MHA sends notice to Rahul Gandhi on citizenship
The Congress brandished documents of the said company which list Mr Gandhi’s citizenship as Indian.
New Delhi: Days before the high-profile contest in Amethi between Rahul Gandhi and Smriti Irani, the Union home ministry on Monday served a notice on the Congress president seeking a clarification on his citizenship status.
The home ministry notice to Mr Gandhi sought a reply within 15 days on his “factual position” on his citizenship status following a representation from BJP’s Rajya Sabha MP Subramanian Swamy.
Mr Swamy’s letter mentioned that in a British company’s annual returns filed on October 10, 2005, and October 31, 2006, Mr Gandhi’s date of birth has been given as June 19, 1970, and he had declared his nationality as British, the ministry said.
It said the letter mentioned that a company named Backops Limited was registered in the United Kingdom in 2003 with Mr Gandhi as one of its directors.
The Congress brandished documents of the said company which list Mr Gandhi’s citizenship as Indian. Party spokesperson Randeep Singh Surjewala said that the notice showed the desperation of the Modi government.
In 2015, the SC had dismissed a PIL seeking a CBI investigation into the citizenship of Mr Gandhi while noting that PIL pleas were not meant to target one individual or organisation but was a medium to resolve human suffering through good governance.
A bench of then Chief Justice of India H L Dattu and justice Amitava Roy had rubbished the plea questioning the source and authenticity of the documents attached to a petition.
In 2016, Lok Sabha Speaker Sumitra Mahajan had forwarded to the Parliamentary Ethics Committee, headed by veteran BJP leader L K Advani, Swamy's “complaint of ethical misconduct” against Gandhi that he had accessed documents in which the Congress leader had called himself “British”.
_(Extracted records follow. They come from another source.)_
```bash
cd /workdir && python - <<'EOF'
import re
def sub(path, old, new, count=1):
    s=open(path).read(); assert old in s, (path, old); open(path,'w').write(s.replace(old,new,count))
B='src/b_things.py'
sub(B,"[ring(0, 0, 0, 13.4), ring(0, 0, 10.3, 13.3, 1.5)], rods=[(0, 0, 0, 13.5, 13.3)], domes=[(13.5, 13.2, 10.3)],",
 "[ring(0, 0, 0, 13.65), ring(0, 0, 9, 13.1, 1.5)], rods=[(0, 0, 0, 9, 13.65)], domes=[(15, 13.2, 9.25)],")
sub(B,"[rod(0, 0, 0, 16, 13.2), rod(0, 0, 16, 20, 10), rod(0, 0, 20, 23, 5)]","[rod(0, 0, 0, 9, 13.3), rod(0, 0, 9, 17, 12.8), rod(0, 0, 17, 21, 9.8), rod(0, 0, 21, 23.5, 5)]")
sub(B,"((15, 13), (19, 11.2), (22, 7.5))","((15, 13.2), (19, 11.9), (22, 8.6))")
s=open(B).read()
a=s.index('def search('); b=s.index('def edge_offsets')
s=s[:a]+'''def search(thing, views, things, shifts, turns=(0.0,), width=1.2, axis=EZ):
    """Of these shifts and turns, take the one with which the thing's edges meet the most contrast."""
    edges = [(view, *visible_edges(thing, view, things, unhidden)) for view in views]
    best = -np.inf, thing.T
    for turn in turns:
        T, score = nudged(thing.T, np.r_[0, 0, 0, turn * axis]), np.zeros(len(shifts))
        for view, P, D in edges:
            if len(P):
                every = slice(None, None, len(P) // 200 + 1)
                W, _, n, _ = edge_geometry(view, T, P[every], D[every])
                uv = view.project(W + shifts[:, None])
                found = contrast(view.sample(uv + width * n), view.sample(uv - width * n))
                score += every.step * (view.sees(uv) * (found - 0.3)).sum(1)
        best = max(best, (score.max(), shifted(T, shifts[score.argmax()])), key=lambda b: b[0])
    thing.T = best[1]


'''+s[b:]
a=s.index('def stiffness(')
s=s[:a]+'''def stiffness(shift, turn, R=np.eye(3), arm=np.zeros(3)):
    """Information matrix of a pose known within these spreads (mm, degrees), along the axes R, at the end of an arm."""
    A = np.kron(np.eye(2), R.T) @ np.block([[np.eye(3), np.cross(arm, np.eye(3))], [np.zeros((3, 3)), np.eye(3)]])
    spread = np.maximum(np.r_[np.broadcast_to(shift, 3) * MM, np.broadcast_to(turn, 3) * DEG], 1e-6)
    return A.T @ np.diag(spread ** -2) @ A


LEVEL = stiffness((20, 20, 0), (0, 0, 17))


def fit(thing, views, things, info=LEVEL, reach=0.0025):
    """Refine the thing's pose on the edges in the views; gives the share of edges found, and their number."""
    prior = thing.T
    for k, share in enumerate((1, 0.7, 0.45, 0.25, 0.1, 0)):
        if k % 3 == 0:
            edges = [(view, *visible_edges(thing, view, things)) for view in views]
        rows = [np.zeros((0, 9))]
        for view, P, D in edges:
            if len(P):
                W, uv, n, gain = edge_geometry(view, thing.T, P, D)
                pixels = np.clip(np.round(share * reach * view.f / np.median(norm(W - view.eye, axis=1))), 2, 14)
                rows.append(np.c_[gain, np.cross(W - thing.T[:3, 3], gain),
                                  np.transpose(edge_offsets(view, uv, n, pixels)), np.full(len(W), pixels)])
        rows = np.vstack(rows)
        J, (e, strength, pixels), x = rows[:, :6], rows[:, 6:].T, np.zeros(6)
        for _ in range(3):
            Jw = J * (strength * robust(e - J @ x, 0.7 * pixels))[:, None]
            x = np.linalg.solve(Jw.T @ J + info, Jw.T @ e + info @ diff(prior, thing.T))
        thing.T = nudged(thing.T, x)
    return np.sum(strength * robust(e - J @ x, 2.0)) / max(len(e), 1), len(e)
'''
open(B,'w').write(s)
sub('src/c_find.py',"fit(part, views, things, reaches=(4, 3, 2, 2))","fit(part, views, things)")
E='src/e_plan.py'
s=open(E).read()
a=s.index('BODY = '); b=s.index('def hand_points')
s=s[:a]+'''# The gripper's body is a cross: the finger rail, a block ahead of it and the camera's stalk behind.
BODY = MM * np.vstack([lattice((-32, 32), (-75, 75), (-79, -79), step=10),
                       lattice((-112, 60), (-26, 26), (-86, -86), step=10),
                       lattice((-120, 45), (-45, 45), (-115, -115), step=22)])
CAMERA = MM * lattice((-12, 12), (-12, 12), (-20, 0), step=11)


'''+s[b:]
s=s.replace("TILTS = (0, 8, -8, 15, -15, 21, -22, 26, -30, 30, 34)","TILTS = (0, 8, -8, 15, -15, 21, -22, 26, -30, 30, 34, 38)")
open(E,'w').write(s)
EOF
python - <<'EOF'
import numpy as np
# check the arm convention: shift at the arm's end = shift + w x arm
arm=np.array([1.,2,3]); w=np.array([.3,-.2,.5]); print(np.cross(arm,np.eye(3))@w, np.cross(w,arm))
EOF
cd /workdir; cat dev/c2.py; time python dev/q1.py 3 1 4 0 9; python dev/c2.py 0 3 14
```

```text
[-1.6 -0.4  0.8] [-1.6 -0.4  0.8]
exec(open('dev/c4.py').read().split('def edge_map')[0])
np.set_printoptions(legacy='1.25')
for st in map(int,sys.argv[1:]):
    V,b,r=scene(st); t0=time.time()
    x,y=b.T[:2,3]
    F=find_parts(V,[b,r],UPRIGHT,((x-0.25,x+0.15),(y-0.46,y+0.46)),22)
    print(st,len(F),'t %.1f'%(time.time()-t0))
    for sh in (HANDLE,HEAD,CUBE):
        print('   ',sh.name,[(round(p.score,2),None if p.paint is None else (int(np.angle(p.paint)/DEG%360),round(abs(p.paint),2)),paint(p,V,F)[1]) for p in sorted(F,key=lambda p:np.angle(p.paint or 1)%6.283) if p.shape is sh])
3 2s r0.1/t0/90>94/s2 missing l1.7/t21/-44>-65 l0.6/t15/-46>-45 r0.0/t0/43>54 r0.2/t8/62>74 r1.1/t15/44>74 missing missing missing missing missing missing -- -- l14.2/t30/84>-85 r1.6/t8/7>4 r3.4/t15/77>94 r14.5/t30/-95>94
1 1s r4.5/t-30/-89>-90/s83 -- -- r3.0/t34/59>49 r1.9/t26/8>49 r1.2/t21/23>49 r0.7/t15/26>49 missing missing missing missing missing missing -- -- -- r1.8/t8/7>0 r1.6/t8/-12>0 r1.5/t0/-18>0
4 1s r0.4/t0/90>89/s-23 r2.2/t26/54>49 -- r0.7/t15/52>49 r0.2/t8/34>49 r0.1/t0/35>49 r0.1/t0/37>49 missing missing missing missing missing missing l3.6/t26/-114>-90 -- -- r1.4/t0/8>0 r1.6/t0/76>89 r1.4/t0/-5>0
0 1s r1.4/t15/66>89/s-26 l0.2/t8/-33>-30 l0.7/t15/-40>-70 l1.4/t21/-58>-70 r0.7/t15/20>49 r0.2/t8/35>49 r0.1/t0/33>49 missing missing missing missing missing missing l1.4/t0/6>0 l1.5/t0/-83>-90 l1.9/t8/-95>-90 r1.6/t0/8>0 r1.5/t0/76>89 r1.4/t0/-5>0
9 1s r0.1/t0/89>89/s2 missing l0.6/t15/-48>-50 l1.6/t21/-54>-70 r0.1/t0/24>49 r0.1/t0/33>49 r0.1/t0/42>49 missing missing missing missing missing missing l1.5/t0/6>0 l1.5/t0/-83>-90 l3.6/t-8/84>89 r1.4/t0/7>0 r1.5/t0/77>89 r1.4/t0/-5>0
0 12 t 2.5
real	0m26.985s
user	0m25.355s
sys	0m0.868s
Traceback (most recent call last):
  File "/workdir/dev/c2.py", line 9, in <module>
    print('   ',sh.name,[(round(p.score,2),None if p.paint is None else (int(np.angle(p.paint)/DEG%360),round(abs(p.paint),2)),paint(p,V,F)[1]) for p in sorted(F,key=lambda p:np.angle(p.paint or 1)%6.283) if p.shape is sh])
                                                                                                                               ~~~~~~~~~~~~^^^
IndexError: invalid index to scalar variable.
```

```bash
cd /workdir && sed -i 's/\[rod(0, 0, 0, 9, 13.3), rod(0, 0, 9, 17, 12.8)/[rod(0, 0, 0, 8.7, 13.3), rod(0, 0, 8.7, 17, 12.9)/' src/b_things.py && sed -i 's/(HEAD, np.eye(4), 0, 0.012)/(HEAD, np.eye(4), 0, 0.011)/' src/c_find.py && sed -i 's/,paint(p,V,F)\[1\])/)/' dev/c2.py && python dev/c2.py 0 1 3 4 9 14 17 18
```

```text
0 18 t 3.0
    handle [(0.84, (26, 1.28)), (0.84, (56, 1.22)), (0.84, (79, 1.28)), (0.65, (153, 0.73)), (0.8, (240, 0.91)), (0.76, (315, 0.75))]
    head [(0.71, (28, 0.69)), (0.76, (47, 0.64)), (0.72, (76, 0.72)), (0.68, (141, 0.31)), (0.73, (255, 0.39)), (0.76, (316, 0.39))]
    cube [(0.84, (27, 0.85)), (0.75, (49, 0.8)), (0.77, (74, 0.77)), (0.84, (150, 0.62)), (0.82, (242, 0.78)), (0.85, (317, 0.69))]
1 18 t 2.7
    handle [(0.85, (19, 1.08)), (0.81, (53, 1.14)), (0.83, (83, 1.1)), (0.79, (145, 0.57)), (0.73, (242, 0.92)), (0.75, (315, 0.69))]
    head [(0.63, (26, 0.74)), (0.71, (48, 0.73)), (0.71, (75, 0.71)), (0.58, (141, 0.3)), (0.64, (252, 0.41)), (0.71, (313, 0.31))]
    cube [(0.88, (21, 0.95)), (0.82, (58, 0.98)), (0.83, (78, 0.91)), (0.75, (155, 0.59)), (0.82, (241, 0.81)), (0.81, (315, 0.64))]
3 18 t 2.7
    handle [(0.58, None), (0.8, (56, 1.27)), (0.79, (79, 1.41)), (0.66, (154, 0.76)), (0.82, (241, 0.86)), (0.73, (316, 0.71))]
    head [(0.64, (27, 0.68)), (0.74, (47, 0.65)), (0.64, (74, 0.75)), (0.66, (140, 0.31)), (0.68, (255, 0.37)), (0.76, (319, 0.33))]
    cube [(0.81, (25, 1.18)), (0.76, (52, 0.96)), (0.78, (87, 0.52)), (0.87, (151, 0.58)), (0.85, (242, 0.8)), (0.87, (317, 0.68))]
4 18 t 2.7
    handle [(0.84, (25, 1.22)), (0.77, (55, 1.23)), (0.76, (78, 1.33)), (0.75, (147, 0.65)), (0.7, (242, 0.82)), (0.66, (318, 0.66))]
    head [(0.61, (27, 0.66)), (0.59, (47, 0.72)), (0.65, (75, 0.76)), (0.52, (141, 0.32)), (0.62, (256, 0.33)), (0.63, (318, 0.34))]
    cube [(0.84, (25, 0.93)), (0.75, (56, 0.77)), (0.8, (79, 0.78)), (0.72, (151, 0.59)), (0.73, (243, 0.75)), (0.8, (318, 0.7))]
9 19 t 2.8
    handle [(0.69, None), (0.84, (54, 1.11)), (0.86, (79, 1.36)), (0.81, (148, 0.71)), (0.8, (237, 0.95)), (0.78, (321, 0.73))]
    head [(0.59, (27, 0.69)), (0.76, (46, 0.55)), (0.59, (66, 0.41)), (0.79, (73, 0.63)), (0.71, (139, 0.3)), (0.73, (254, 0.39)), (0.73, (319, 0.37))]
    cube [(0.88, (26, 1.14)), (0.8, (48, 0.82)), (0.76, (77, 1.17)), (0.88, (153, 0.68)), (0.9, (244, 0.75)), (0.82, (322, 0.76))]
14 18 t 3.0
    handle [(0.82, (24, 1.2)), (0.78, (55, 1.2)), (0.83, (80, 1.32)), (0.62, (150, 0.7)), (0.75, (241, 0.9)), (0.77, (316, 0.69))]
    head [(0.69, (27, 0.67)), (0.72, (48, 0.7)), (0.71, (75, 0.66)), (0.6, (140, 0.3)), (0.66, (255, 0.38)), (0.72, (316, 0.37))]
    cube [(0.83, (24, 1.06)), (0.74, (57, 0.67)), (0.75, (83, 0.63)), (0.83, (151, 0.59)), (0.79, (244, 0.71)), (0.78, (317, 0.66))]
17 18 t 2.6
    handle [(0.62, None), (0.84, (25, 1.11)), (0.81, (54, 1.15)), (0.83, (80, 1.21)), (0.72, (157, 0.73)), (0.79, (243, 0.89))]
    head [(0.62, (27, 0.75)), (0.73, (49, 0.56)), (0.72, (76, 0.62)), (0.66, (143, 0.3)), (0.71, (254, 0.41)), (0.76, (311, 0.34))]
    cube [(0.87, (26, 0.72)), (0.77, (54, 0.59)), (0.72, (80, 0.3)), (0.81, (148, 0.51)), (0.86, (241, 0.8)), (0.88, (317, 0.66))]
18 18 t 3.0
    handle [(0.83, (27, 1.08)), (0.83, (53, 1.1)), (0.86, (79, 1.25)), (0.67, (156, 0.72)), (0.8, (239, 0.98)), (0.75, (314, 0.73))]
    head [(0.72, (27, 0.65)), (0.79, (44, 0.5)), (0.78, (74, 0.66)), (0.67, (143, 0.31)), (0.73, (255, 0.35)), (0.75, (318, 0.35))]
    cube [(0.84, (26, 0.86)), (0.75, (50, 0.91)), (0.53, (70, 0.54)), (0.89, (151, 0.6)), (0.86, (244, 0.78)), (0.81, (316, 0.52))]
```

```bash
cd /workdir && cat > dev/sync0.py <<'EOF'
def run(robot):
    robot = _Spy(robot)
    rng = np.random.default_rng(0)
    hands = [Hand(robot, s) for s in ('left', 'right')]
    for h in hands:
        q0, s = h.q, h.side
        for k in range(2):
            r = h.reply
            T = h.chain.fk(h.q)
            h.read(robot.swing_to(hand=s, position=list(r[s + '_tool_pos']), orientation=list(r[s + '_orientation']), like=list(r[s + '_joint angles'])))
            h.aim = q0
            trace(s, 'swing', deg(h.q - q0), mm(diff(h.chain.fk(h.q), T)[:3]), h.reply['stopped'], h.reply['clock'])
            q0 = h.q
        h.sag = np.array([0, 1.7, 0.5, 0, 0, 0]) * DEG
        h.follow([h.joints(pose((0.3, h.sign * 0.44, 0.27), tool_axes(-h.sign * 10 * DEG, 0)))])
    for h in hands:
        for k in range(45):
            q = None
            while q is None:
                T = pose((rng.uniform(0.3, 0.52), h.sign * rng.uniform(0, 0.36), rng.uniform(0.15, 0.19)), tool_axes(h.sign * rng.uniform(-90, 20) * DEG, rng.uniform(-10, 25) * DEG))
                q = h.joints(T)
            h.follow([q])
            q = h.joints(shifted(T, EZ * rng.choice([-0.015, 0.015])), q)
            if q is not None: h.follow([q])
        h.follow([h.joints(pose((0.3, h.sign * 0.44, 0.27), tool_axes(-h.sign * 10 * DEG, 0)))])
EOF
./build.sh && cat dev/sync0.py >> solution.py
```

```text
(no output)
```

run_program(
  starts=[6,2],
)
In his reply to the ethics committee on the allegations of British citizenship, Gandhi had said he had never “sought or acquired British citizenship” and that his “identity is that of an Indian”.
Gandhi also questioned the committee's decision to look into a “complaint that is not in order”, claiming it was “an endeavour to malign” him.
The panel had issued him a notice, seeking an explanation to whether he had once declared himself a British citizen on the legal papers of a company in the United Kingdom. The BJP described Mr Gandhi as a “man of mysteries”.
BJP spokesperson Sambit Patra asked “which is the real one — Rahul Gandhi London wale or Lutyens wale.”
Patra said the entire Rahul Gandhi's citizenship saga is a story of three Cs — citizenship, confusion and clarification.